How many content strategies do you have within your business? Indeed, how many content strategies do you have within your marketing function? Just the one? Fingers-crossed that is the case, but can you place your hand on your heart and swear to it?
The above questions may have left you slightly puzzled. That is probably because content marketing has generally become too narrowly focussed on a single type of content production, namely marketing engagement content. However, the truth is that any content being produced by your organisation needs to be taken into consideration including the sales content and ongoing content for customer communications; although whether there are recognisable strategies in place is another question.
So what should you be looking for to answer those above questions? Start by taking a step back and considering what you define content as actually being. Within your marketing function there has been a greater recognition of late that content is more than articles, videos and imagery on your website or content hub. It does, of course, stretch to any form of content being used on any channel be it social, e-mail, digital, print and TV advertising, PR and so on. What is less well recognised is that all of these activities are being run from separately on a day-to-day, week-by-week basis. They are, in effect, running different content strategies.
But this is nothing compared to the impact of the other content strategies that almost certainly exist within your organisation. To understand this, you need to first appreciate what the word ‘content’ really refers to. It is not simply marketing content. Sales literature, call centre scripts, welcome packs and ongoing customer communications such as bills, loyalty schemes and promotions are all content. All of the business functions behind this sales and customer communications content have authority to communicate with your company’s prospective and existing customers. Yet little or no thought is given to what the effect of all this disparate, uncoordinated content is having on the customer.
Today, a lot of emphasis is quite rightly given to the customer experience. However, the analysis of customer experience is too tightly focussed on one particular part of the audience journey. For example, by simply looking at what the customer experience is in the call centre. This completely overlooks the fact that a prospective customer will almost certainly have had a customer experience prior to that conversation with your call centre.
So there needs to be a shift in emphasis away from building a content strategy to engage the audience and instead towards having a content strategy that serves the audience. By focussing on engagement, your business is placing too much emphasis on your own needs. By thinking of content that will serve the audience then you will be considering what content the customer is consuming from your organisation in totality.
The place to start is by mapping the audience journey. Only by doing this can you identify both what content already exists to support the audience journey and then where the gaps lie. The result will be a single content strategy that is contextually relevant to each and every one of your target audiences.

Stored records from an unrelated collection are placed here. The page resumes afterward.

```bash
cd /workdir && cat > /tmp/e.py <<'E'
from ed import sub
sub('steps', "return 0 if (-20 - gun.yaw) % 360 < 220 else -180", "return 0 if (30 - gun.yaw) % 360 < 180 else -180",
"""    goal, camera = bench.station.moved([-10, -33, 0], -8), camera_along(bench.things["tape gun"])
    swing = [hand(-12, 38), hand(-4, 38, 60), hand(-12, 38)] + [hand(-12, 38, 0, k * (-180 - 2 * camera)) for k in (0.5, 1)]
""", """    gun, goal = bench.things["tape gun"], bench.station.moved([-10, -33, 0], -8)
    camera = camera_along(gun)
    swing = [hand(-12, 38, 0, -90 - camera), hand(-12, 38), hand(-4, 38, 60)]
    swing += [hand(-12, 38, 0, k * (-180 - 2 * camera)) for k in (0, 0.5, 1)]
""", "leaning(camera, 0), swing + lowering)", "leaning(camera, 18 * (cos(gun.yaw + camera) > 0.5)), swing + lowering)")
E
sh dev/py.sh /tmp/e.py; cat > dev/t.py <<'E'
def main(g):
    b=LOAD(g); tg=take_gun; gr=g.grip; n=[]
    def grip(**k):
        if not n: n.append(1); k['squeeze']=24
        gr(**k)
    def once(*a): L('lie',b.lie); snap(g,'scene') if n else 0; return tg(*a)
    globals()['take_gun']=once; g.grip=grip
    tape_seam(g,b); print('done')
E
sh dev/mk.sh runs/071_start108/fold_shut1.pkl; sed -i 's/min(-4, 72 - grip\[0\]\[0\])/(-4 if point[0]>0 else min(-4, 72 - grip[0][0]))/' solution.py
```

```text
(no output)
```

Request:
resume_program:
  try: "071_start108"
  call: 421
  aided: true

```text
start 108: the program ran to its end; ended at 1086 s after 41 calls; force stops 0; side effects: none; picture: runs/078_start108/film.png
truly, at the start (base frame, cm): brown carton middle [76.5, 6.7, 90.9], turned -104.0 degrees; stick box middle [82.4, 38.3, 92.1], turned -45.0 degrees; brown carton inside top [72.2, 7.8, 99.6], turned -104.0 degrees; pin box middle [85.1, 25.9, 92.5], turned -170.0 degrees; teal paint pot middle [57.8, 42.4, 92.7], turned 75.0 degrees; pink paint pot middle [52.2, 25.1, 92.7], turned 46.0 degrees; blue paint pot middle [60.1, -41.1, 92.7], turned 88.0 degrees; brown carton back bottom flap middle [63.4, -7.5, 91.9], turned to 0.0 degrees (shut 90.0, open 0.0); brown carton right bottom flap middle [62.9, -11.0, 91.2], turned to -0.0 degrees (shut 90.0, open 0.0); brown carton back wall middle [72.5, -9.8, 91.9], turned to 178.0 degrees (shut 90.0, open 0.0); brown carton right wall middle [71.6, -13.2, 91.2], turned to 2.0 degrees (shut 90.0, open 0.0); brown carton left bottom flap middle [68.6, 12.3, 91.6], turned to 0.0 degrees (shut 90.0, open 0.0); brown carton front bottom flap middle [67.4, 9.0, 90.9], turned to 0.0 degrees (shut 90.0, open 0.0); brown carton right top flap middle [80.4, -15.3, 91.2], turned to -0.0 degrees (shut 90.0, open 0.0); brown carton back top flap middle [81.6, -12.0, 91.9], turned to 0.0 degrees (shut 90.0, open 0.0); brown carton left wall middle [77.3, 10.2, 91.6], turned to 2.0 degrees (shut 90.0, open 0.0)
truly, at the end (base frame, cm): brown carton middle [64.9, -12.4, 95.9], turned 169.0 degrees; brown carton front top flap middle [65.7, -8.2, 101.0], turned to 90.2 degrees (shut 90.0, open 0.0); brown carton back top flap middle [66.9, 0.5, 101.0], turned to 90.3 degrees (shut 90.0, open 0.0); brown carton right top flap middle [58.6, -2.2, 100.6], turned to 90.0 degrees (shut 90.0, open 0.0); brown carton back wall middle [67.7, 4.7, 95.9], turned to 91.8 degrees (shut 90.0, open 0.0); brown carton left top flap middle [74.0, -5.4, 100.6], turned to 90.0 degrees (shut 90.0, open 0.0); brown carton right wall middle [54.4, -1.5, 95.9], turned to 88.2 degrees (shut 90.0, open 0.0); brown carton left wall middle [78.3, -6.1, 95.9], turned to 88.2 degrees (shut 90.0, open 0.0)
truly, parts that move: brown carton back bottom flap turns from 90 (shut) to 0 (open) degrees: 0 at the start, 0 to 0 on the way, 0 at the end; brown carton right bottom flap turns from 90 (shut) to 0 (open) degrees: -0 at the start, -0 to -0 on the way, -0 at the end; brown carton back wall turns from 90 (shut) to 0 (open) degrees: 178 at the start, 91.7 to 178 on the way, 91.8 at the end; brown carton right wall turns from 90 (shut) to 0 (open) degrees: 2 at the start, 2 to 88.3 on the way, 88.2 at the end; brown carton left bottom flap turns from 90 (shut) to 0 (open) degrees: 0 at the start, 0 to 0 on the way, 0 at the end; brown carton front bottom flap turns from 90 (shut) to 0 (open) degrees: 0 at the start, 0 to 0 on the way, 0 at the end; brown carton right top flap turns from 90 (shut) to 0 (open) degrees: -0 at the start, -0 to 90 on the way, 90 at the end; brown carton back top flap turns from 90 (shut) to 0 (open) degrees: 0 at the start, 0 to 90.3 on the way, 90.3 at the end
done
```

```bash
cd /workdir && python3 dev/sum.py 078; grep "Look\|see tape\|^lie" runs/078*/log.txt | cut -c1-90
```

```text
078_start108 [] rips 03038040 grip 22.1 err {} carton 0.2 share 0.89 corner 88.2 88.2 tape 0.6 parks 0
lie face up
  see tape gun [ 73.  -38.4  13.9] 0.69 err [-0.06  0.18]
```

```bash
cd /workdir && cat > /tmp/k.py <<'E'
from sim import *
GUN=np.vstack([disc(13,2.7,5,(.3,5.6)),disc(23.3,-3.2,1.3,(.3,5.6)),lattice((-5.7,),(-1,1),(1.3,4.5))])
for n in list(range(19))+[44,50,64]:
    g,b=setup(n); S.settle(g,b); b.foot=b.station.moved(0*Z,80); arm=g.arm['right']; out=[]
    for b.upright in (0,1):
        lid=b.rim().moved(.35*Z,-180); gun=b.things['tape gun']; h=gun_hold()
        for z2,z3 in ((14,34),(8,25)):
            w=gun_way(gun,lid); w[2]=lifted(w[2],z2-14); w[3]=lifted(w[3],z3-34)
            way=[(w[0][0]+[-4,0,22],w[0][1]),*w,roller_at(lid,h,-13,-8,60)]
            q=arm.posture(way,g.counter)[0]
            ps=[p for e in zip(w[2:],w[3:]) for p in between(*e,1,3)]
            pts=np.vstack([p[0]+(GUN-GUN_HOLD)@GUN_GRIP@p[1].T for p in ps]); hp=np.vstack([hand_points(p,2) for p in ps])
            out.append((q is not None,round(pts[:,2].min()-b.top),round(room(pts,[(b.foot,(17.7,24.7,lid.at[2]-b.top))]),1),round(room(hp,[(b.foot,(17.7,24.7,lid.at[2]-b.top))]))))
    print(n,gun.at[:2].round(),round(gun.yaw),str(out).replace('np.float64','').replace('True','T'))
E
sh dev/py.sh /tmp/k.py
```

The challenge in doing this is, as is so often the case, internal stakeholder alignment. It is not just the challenge of trying to align internal fiefdoms but instead trying to make each function understand how they fit within the actual end-to-end audience journey. In both B2B and B2C terms it is similar to the long-standing conflict about attribution of sale – i.e. the business function that achieves the sale wants to take all the glory regardless of the contribution any other function had in progressing the audience towards the sale. Similarly, a function which is communicating with your target audience will wish to keep doing so to meet their own targets and KPIs. This is regardless of the fact that this might be damaging the overall customer experience as well as leading to significant missed sales and retention opportunities.
However, the answer lies in ‘alignment’ rather than ‘change’. By mapping the full audience journey, you can align and therefore connect together the disparate content strategies that exist within your organisation and, indeed, within your marketing function if that is a problem you have. It can then act as the first important step towards not just having a cohesive single content strategy but also operating a single content strategy even though the creation and execution of that content may still reside in separate functions across your business.